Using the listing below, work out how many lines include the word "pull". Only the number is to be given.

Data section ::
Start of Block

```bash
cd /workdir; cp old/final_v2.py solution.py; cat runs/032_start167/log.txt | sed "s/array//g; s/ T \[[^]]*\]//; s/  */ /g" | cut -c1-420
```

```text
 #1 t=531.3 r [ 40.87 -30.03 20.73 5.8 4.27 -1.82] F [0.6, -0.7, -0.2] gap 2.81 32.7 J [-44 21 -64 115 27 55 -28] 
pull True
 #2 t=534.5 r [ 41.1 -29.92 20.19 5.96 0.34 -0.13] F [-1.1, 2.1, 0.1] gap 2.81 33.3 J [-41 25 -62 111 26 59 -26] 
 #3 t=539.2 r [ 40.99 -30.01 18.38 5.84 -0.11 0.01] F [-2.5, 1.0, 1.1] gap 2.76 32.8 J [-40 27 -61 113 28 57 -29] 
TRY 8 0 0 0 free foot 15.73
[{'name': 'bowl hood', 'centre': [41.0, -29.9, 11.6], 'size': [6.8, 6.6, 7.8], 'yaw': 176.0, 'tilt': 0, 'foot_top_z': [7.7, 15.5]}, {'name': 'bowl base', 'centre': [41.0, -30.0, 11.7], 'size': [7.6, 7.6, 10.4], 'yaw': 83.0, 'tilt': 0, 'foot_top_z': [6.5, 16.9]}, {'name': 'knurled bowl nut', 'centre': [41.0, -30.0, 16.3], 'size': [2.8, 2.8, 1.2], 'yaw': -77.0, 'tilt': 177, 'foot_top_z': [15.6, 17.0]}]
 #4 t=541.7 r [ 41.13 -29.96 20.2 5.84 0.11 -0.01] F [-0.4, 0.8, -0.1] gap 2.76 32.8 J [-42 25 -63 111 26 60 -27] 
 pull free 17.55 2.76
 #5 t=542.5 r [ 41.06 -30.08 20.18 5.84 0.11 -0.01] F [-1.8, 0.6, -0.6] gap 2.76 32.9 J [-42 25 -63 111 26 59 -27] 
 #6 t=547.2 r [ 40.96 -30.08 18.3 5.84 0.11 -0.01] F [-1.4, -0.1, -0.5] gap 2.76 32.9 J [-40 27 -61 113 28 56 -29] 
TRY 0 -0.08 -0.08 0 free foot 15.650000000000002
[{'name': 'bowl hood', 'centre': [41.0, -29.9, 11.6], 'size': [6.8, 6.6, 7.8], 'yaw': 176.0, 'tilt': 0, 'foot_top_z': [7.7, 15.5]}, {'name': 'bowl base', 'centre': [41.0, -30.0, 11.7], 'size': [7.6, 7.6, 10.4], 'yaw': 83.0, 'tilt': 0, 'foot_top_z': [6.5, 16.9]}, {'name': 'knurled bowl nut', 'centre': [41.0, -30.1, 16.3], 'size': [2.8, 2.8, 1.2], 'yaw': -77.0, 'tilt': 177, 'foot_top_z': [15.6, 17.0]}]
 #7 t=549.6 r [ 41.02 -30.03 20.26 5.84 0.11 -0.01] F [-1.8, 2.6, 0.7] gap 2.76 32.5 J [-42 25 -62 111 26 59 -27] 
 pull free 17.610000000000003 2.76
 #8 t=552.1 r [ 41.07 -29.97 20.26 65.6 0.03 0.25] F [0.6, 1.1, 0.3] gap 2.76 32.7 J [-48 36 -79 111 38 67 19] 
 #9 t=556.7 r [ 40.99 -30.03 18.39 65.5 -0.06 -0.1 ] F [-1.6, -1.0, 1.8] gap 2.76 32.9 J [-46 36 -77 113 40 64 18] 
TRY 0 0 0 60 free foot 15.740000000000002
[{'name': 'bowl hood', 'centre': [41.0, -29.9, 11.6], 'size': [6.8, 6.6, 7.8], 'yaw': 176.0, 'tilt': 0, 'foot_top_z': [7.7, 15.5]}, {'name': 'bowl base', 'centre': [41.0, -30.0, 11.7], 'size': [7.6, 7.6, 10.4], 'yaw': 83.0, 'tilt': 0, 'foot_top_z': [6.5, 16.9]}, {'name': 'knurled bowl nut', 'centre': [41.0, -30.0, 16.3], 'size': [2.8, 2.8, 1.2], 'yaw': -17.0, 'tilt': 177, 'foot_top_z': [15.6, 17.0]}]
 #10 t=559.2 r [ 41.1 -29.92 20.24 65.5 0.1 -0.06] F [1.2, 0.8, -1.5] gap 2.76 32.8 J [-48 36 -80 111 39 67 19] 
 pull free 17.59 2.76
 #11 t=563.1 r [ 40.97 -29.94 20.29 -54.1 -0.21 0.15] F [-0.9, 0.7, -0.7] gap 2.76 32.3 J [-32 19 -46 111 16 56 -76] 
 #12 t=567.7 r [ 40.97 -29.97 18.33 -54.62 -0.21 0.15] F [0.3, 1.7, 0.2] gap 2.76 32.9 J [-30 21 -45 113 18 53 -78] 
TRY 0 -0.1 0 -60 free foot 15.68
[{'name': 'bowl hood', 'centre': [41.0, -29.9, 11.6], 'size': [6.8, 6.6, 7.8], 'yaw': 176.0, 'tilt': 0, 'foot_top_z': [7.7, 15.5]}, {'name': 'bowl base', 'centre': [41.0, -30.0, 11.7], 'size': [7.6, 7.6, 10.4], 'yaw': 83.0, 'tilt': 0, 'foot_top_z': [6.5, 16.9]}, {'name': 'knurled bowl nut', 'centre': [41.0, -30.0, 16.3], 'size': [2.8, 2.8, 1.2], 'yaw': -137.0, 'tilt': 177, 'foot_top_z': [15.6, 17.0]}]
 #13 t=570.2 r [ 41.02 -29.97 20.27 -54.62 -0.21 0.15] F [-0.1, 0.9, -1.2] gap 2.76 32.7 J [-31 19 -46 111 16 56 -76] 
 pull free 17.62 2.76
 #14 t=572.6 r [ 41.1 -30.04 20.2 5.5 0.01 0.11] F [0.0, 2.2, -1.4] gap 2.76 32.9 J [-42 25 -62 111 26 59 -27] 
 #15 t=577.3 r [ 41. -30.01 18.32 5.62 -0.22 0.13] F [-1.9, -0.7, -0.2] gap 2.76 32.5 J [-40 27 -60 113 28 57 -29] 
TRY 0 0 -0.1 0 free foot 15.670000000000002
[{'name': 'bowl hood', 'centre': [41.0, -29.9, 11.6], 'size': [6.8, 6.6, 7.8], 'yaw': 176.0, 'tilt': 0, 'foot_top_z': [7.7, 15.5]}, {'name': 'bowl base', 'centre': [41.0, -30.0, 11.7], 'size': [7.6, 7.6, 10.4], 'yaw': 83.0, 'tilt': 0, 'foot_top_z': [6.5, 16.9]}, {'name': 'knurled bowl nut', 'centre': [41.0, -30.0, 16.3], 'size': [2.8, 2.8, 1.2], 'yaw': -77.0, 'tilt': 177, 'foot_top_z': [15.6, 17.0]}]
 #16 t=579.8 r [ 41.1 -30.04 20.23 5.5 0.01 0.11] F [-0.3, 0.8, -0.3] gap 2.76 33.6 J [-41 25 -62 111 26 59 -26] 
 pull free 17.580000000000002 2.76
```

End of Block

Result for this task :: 6